Rather than a spatial fix of relocating dementia care to the global south, this current research examines how automation and robotisation is being implemented and imagined as a salve to a systemic labour shortage of care workers in the global north.
Through expert interviews with roboticists, tech companies, and local government providers of social care in the UK, the work seeks to better understand the political economy of new robot technologies, how digitization is driving the financialization of our health care data, and how automation is radically reconfiguring existing care practices and possibly reinforcing gendered and racialized care labour.

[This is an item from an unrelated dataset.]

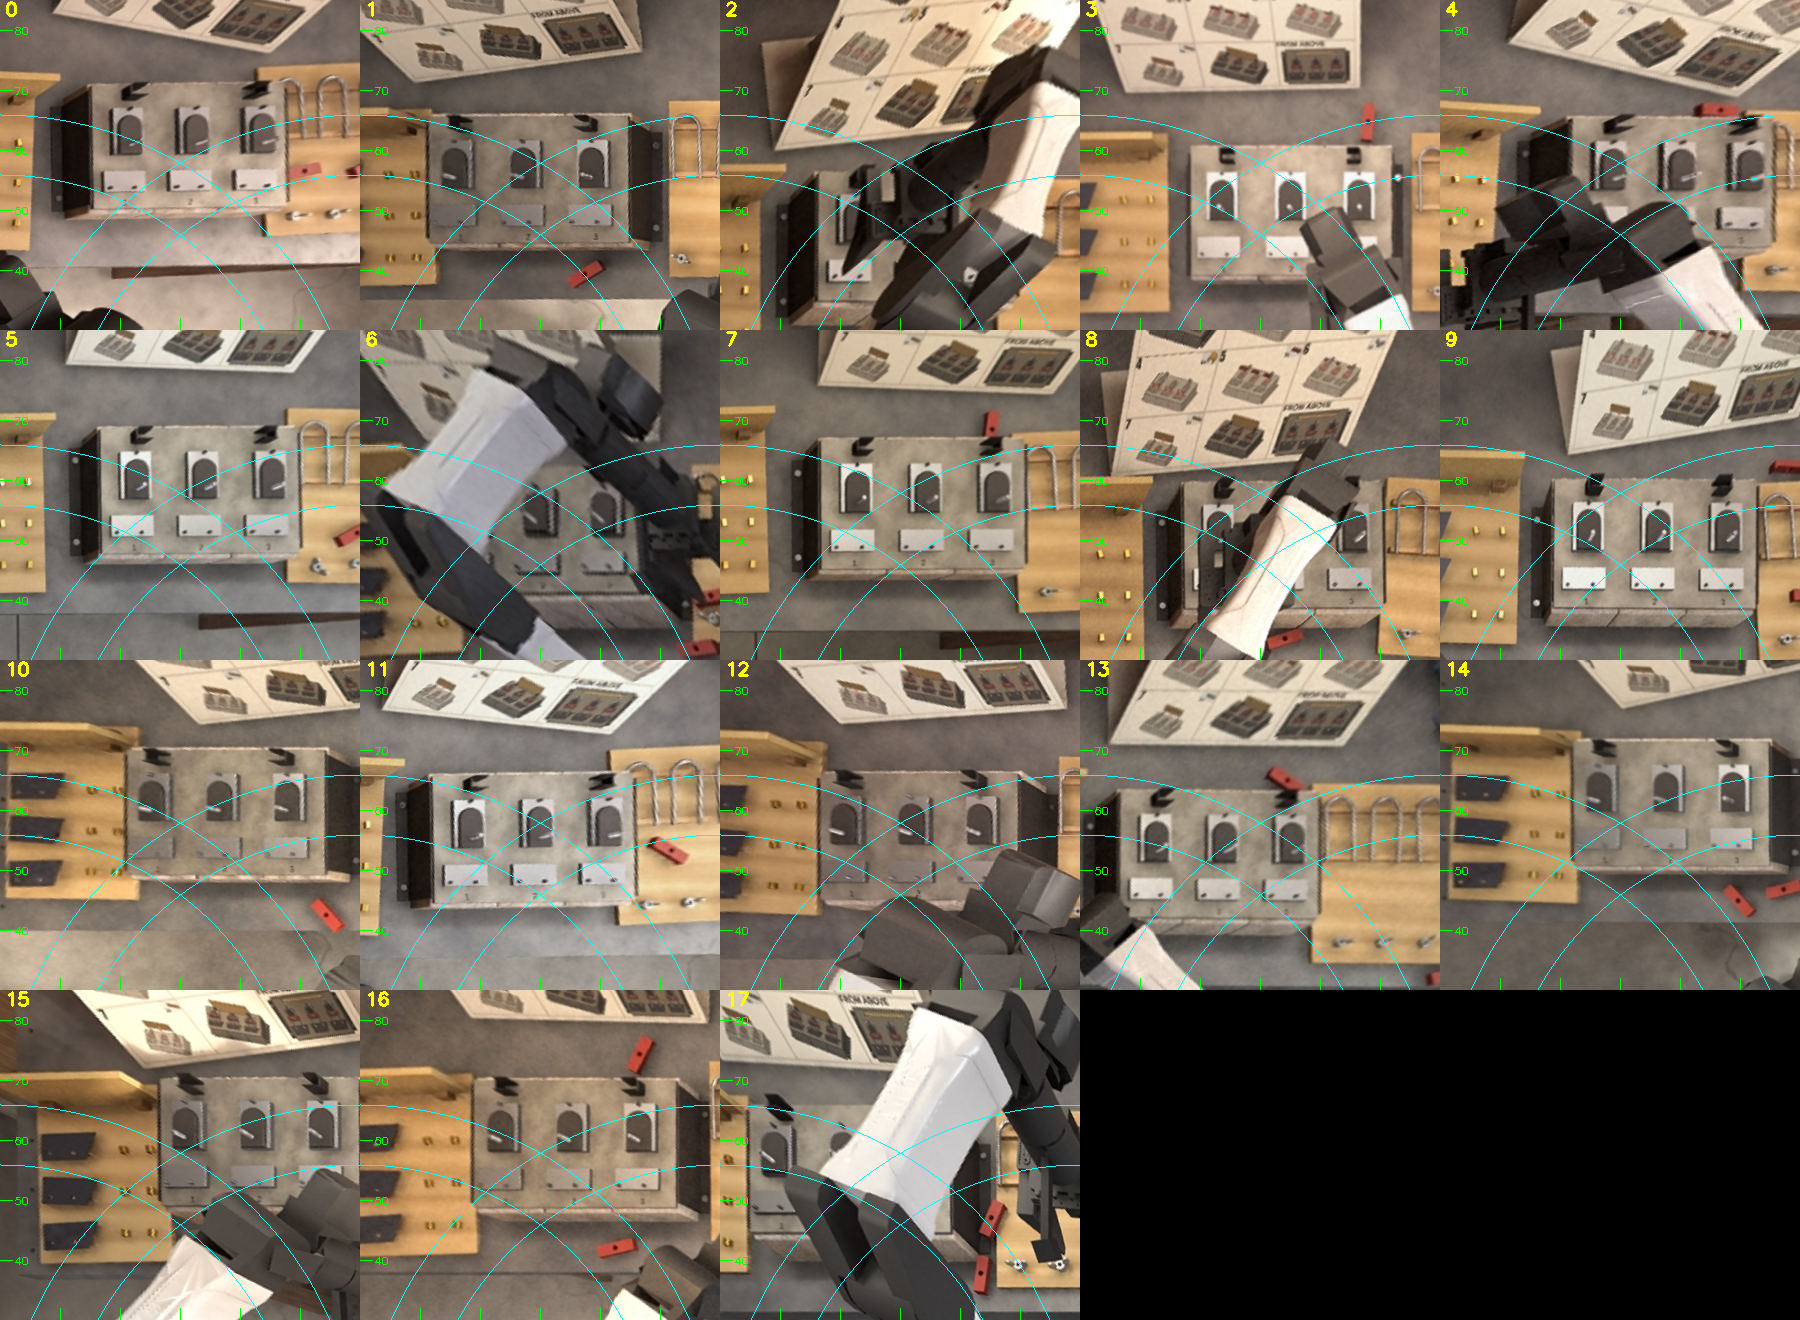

This work began by examining the development and deployment of social robots in UK to address care shortages and an epidemic of loneliness:
(2023) Robots and care of the aging private self. Environment and Planning A 55, 8, pp. 2051-2066.
(2023) In the wake of the pandemic, reworking the labors of care: A conversation between Cindi Katz, Caleb Johnston and Geraldine Pratt. In Working Future, edited by D Eisenburg and E Rothenberg. University of Chicago Press.
Recently, we’ve been documenting emerging partnerships between local UK authorities and private technology companies. The focus has been to understand how the UK’s social care infrastructure is being radically reimagined through different technologies. Who will deliver caring futures in the UK? Who is absorbing the fiscal risk of technological innovation? Who is profiting? And what are the limits of technology as a response to our care crisis?
(2024) Automating adult social care in the UK: Extracting value from a crisis. Geoforum, epub ahead of publication.